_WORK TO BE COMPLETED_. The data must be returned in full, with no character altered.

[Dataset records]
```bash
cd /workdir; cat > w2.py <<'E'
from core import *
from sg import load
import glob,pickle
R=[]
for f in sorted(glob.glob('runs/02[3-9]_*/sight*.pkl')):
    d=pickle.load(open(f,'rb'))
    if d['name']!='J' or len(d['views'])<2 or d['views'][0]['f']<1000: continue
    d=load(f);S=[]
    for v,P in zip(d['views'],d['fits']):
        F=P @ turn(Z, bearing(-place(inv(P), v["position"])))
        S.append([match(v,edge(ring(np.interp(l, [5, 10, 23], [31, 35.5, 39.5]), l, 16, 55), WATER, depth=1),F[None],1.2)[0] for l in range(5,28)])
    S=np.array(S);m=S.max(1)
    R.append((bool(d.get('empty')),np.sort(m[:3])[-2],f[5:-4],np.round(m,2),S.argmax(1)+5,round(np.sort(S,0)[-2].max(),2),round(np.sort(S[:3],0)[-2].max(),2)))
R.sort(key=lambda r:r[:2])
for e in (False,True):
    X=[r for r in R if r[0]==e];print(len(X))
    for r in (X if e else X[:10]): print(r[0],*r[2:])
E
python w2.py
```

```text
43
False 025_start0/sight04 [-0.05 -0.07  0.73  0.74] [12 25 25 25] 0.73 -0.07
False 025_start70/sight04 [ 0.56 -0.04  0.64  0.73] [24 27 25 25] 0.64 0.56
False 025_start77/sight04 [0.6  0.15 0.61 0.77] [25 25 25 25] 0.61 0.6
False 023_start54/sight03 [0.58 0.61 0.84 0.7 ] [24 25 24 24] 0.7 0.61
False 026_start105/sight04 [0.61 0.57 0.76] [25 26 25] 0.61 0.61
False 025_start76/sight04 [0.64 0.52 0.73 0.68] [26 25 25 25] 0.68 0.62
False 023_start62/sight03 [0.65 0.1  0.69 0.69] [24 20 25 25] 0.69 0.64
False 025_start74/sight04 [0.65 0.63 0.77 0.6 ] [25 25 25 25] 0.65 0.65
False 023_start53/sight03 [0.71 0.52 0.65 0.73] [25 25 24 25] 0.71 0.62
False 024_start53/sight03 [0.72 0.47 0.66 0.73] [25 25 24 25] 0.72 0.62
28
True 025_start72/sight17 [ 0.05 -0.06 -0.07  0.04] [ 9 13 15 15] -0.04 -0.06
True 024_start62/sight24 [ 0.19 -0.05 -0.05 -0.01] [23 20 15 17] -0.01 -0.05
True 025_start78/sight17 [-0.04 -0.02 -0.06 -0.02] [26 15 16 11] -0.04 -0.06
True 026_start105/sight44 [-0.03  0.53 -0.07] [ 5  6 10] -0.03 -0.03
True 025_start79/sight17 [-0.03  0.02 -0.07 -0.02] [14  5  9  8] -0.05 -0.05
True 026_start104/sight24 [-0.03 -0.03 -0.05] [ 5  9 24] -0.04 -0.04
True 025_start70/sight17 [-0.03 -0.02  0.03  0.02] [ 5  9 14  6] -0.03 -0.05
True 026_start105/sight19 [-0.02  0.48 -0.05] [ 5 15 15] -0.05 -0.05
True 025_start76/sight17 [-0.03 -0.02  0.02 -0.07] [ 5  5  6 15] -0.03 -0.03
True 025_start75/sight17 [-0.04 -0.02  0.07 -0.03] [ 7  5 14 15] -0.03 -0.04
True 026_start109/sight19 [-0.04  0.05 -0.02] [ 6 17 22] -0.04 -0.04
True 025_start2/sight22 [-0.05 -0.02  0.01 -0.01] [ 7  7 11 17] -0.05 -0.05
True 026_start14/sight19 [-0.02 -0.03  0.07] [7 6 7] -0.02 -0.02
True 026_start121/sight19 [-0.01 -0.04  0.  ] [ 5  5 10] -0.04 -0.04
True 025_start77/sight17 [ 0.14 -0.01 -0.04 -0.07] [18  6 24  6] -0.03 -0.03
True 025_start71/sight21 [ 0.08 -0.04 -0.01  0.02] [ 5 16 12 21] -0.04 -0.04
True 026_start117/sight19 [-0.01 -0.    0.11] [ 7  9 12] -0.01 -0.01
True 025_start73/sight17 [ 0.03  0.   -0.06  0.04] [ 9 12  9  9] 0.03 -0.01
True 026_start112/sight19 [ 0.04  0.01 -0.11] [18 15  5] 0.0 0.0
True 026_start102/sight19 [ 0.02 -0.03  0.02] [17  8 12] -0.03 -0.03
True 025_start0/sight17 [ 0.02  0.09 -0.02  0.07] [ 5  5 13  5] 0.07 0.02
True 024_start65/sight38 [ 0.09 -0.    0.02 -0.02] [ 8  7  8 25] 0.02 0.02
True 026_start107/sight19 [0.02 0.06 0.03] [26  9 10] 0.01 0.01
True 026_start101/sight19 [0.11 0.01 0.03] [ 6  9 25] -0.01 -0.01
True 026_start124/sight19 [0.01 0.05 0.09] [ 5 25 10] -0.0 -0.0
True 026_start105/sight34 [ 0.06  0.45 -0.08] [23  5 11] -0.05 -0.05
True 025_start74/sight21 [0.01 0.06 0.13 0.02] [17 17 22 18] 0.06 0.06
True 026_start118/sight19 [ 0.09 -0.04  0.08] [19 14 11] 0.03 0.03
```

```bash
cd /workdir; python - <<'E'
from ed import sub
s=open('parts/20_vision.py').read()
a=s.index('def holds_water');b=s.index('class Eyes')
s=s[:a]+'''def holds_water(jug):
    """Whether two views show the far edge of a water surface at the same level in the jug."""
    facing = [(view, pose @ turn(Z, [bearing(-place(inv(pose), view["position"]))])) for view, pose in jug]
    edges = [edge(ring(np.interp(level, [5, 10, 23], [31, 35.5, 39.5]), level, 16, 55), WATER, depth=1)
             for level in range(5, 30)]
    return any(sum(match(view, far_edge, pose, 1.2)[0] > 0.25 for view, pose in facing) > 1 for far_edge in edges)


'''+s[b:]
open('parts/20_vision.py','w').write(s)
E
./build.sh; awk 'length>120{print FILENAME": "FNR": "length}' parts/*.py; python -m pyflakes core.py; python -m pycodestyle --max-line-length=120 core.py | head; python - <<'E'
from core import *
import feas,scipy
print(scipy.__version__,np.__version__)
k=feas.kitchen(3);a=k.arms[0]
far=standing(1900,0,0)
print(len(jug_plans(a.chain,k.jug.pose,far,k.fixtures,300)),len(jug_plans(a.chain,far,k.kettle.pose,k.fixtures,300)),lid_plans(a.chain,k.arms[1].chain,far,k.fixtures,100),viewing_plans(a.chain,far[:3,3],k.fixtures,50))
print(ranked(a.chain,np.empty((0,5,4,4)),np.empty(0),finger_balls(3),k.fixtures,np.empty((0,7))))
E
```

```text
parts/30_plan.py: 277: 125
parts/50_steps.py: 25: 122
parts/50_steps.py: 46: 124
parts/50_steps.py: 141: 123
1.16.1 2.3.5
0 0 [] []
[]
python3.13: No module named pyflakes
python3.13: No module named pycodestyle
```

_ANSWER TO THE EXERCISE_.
```bash
cd /workdir; cat > w2.py <<'E'
from core import *
from sg import load
import glob,pickle
R=[]
for f in sorted(glob.glob('runs/02[3-9]_*/sight*.pkl')):
    d=pickle.load(open(f,'rb'))
    if d['name']!='J' or len(d['views'])<2 or d['views'][0]['f']<1000: continue
    d=load(f);S=[]
    for v,P in zip(d['views'],d['fits']):
        F=P @ turn(Z, bearing(-place(inv(P), v["position"])))
        S.append([match(v,edge(ring(np.interp(l, [5, 10, 23], [31, 35.5, 39.5]), l, 16, 55), WATER, depth=1),F[None],1.2)[0] for l in range(5,28)])
    S=np.array(S);m=S.max(1)
    R.append((bool(d.get('empty')),np.sort(m[:3])[-2],f[5:-4],np.round(m,2),S.argmax(1)+5,round(np.sort(S,0)[-2].max(),2),round(np.sort(S[:3],0)[-2].max(),2)))
R.sort(key=lambda r:r[:2])
for e in (False,True):
    X=[r for r in R if r[0]==e];print(len(X))
    for r in (X if e else X[:10]): print(r[0],*r[2:])
E
python w2.py
```

```text
43
False 025_start0/sight04 [-0.05 -0.07  0.73  0.74] [12 25 25 25] 0.73 -0.07
False 025_start70/sight04 [ 0.56 -0.04  0.64  0.73] [24 27 25 25] 0.64 0.56
False 025_start77/sight04 [0.6  0.15 0.61 0.77] [25 25 25 25] 0.61 0.6
False 023_start54/sight03 [0.58 0.61 0.84 0.7 ] [24 25 24 24] 0.7 0.61
False 026_start105/sight04 [0.61 0.57 0.76] [25 26 25] 0.61 0.61
False 025_start76/sight04 [0.64 0.52 0.73 0.68] [26 25 25 25] 0.68 0.62
False 023_start62/sight03 [0.65 0.1  0.69 0.69] [24 20 25 25] 0.69 0.64
False 025_start74/sight04 [0.65 0.63 0.77 0.6 ] [25 25 25 25] 0.65 0.65
False 023_start53/sight03 [0.71 0.52 0.65 0.73] [25 25 24 25] 0.71 0.62
False 024_start53/sight03 [0.72 0.47 0.66 0.73] [25 25 24 25] 0.72 0.62
28
True 025_start72/sight17 [ 0.05 -0.06 -0.07  0.04] [ 9 13 15 15] -0.04 -0.06
True 024_start62/sight24 [ 0.19 -0.05 -0.05 -0.01] [23 20 15 17] -0.01 -0.05
True 025_start78/sight17 [-0.04 -0.02 -0.06 -0.02] [26 15 16 11] -0.04 -0.06
True 026_start105/sight44 [-0.03  0.53 -0.07] [ 5  6 10] -0.03 -0.03
True 025_start79/sight17 [-0.03  0.02 -0.07 -0.02] [14  5  9  8] -0.05 -0.05
True 026_start104/sight24 [-0.03 -0.03 -0.05] [ 5  9 24] -0.04 -0.04
True 025_start70/sight17 [-0.03 -0.02  0.03  0.02] [ 5  9 14  6] -0.03 -0.05
True 026_start105/sight19 [-0.02  0.48 -0.05] [ 5 15 15] -0.05 -0.05
True 025_start76/sight17 [-0.03 -0.02  0.02 -0.07] [ 5  5  6 15] -0.03 -0.03
True 025_start75/sight17 [-0.04 -0.02  0.07 -0.03] [ 7  5 14 15] -0.03 -0.04
True 026_start109/sight19 [-0.04  0.05 -0.02] [ 6 17 22] -0.04 -0.04
True 025_start2/sight22 [-0.05 -0.02  0.01 -0.01] [ 7  7 11 17] -0.05 -0.05
True 026_start14/sight19 [-0.02 -0.03  0.07] [7 6 7] -0.02 -0.02
True 026_start121/sight19 [-0.01 -0.04  0.  ] [ 5  5 10] -0.04 -0.04
True 025_start77/sight17 [ 0.14 -0.01 -0.04 -0.07] [18  6 24  6] -0.03 -0.03
True 025_start71/sight21 [ 0.08 -0.04 -0.01  0.02] [ 5 16 12 21] -0.04 -0.04
True 026_start117/sight19 [-0.01 -0.    0.11] [ 7  9 12] -0.01 -0.01
True 025_start73/sight17 [ 0.03  0.   -0.06  0.04] [ 9 12  9  9] 0.03 -0.01
True 026_start112/sight19 [ 0.04  0.01 -0.11] [18 15  5] 0.0 0.0
True 026_start102/sight19 [ 0.02 -0.03  0.02] [17  8 12] -0.03 -0.03
True 025_start0/sight17 [ 0.02  0.09 -0.02  0.07] [ 5  5 13  5] 0.07 0.02
True 024_start65/sight38 [ 0.09 -0.    0.02 -0.02] [ 8  7  8 25] 0.02 0.02
True 026_start107/sight19 [0.02 0.06 0.03] [26  9 10] 0.01 0.01
True 026_start101/sight19 [0.11 0.01 0.03] [ 6  9 25] -0.01 -0.01
True 026_start124/sight19 [0.01 0.05 0.09] [ 5 25 10] -0.0 -0.0
True 026_start105/sight34 [ 0.06  0.45 -0.08] [23  5 11] -0.05 -0.05
True 025_start74/sight21 [0.01 0.06 0.13 0.02] [17 17 22 18] 0.06 0.06
True 026_start118/sight19 [ 0.09 -0.04  0.08] [19 14 11] 0.03 0.03
```

```bash
cd /workdir; python - <<'E'
from ed import sub
s=open('parts/20_vision.py').read()
a=s.index('def holds_water');b=s.index('class Eyes')
s=s[:a]+'''def holds_water(jug):
    """Whether two views show the far edge of a water surface at the same level in the jug."""
    facing = [(view, pose @ turn(Z, [bearing(-place(inv(pose), view["position"]))])) for view, pose in jug]
    edges = [edge(ring(np.interp(level, [5, 10, 23], [31, 35.5, 39.5]), level, 16, 55), WATER, depth=1)
             for level in range(5, 30)]
    return any(sum(match(view, far_edge, pose, 1.2)[0] > 0.25 for view, pose in facing) > 1 for far_edge in edges)


'''+s[b:]
open('parts/20_vision.py','w').write(s)
E
./build.sh; awk 'length>120{print FILENAME": "FNR": "length}' parts/*.py; python -m pyflakes core.py; python -m pycodestyle --max-line-length=120 core.py | head; python - <<'E'
from core import *
import feas,scipy
print(scipy.__version__,np.__version__)
k=feas.kitchen(3);a=k.arms[0]
far=standing(1900,0,0)
print(len(jug_plans(a.chain,k.jug.pose,far,k.fixtures,300)),len(jug_plans(a.chain,far,k.kettle.pose,k.fixtures,300)),lid_plans(a.chain,k.arms[1].chain,far,k.fixtures,100),viewing_plans(a.chain,far[:3,3],k.fixtures,50))
print(ranked(a.chain,np.empty((0,5,4,4)),np.empty(0),finger_balls(3),k.fixtures,np.empty((0,7))))
E
```

```text
parts/30_plan.py: 277: 125
parts/50_steps.py: 25: 122
parts/50_steps.py: 46: 124
parts/50_steps.py: 141: 123
1.16.1 2.3.5
0 0 [] []
[]
python3.13: No module named pyflakes
python3.13: No module named pycodestyle
```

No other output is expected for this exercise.